A rifle's barrel vibrates when fired, and compared to the rest of the barrel, the muzzle end moves the most. Therefore, the muzzle's position when the bullet exits the bore has a large influence on which direction the bullet exits. Shot-to-shot vibration differences can cause the shot group to expand. Different powder weights may cause similar vibrations, however, so that some powder charge variations around a central amount will have the bullets leaving the muzzle at nearly the same position.
Two presses on the job
If the shooter keeps everything, including factors that change barrel vibration, constant from one shot to the next, he achieves the smallest group size possible. This is a lot of trouble, though. Instead, what if he can find the "sweet spot" where the group size is relatively insensitive to small changes in powder charge? The Audette Method allows you to do just this.
Start by using the general rules listed above for selecting primers, powder, and bullet type, weight, seating depth, and crimp. Start with a reasonable load (no less than the minimum powder charge listed in a manual). Select twenty bullets within one or two grains of the specified bullet weight. Load one round with the starting powder charge, then the next round with an increment of about 0.2 or 0.3 grains, etc. until you load twenty rounds. Ensure that your maximum charge will not exceed the manual's maximum listed charge; if it will, then decrease the charge increment until you can load twenty rounds without exceeding the maximum charge. Also, load five additional rounds for fouling shots with the minimum powder charge and same bullets. Then, use a permanent marker to mark the powder weight on each cartridge case so that you don't lose track of which is which.
At the range, fire the gun in a consistent manner. You're not testing your bull's-eye-shooting ability, so try to fire each round in exactly the same way as the last round while aiming at the same point each time. Your firing position (a solid bench rest) must be at least 200 yards from the target; you may find that the method works better at 300 yards, instead. Start with the five fouling rounds, then work your way up the powder weights, numbering the shots and shot holes in the target to identify which shot caused which holes. This is crucial, so mark the target after each shot, or use a good spotting scope to track the hits on paper from the firing point.

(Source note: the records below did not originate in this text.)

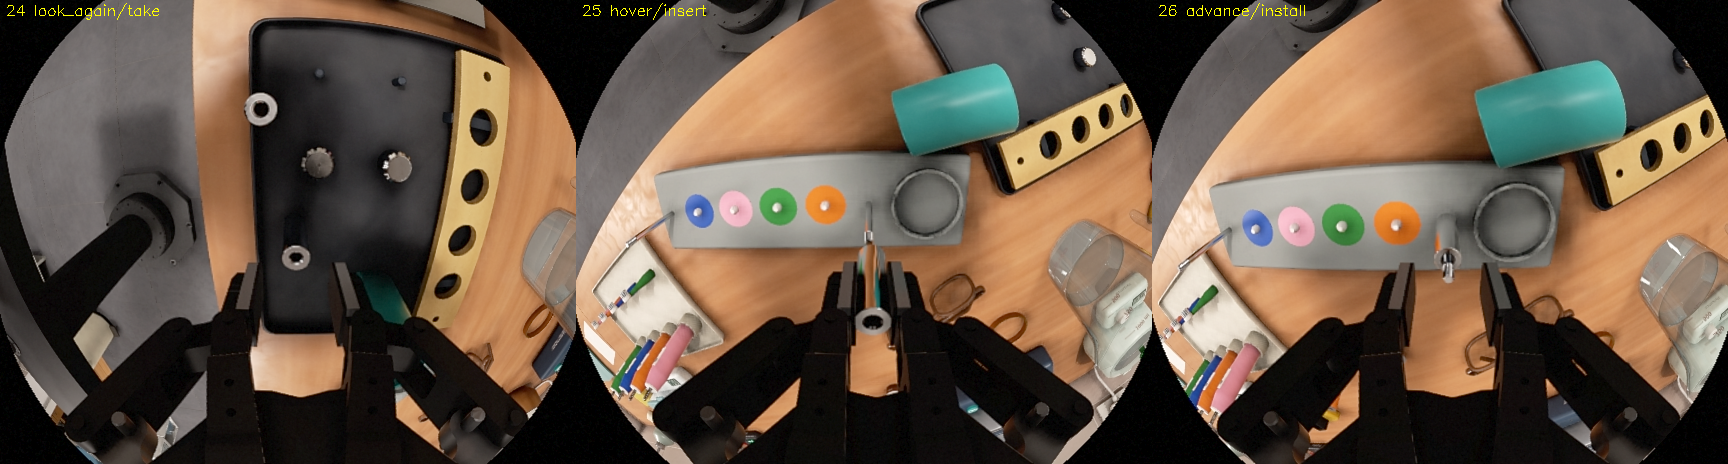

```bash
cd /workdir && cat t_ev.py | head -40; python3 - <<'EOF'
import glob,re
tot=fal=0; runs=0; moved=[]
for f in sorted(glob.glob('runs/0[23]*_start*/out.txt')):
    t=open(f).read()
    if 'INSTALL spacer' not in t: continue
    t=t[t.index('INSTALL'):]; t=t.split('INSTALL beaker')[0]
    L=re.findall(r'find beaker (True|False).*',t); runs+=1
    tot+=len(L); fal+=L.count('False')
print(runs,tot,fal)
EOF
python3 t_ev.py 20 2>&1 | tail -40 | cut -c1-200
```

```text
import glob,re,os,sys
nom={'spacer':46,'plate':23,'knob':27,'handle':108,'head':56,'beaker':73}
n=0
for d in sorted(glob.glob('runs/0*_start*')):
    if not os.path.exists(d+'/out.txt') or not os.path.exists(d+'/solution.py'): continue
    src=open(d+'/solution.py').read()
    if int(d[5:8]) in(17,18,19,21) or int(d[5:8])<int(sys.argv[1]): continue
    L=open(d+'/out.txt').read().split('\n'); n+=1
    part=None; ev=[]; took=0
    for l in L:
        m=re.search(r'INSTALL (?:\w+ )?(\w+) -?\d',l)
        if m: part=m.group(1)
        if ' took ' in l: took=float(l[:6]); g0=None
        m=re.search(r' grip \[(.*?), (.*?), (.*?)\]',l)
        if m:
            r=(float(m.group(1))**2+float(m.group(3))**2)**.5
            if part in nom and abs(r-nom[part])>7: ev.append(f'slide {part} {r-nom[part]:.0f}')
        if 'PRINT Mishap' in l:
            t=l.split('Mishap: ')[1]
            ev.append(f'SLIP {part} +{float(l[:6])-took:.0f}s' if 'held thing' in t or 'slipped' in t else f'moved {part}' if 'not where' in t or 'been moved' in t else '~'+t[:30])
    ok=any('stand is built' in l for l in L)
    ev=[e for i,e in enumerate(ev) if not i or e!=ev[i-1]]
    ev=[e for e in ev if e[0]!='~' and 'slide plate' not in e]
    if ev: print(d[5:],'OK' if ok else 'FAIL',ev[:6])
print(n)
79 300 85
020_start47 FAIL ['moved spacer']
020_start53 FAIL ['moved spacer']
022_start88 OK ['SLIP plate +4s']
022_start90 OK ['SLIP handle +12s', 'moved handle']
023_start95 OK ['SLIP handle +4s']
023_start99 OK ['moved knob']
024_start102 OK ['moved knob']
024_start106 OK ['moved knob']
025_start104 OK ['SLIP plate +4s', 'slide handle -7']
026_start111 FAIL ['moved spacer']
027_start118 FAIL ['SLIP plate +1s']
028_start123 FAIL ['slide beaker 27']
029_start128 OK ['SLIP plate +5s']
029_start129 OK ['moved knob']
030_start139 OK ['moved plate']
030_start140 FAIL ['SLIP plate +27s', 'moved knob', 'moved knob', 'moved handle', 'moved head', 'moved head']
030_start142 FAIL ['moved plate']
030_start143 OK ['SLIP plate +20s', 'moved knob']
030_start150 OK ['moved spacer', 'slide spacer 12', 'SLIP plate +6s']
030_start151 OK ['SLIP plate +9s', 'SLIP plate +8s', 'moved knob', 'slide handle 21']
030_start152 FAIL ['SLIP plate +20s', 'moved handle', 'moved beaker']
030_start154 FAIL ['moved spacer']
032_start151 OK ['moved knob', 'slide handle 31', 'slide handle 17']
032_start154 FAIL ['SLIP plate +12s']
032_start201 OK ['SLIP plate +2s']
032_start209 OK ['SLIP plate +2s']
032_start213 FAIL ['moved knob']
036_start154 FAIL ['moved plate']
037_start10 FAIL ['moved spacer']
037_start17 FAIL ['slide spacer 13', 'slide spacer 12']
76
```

You may shoot over a chronograph, but don't be concerned if the velocities do not increase consistently. The important part is to look for groups of bullet holes in the target. Usually, the shots will march up the target, then form a group, then begin up the target again, etc. Several groups may form; look for small groups formed by consecutive shots. Those groups indicate a "sweet spot" for the rifle, where small variations in powder charge cause little change in accuracy.
Pick the charge weight from the middle of the best group, and use it as your charge weight for the particular cartridge and bullet combination.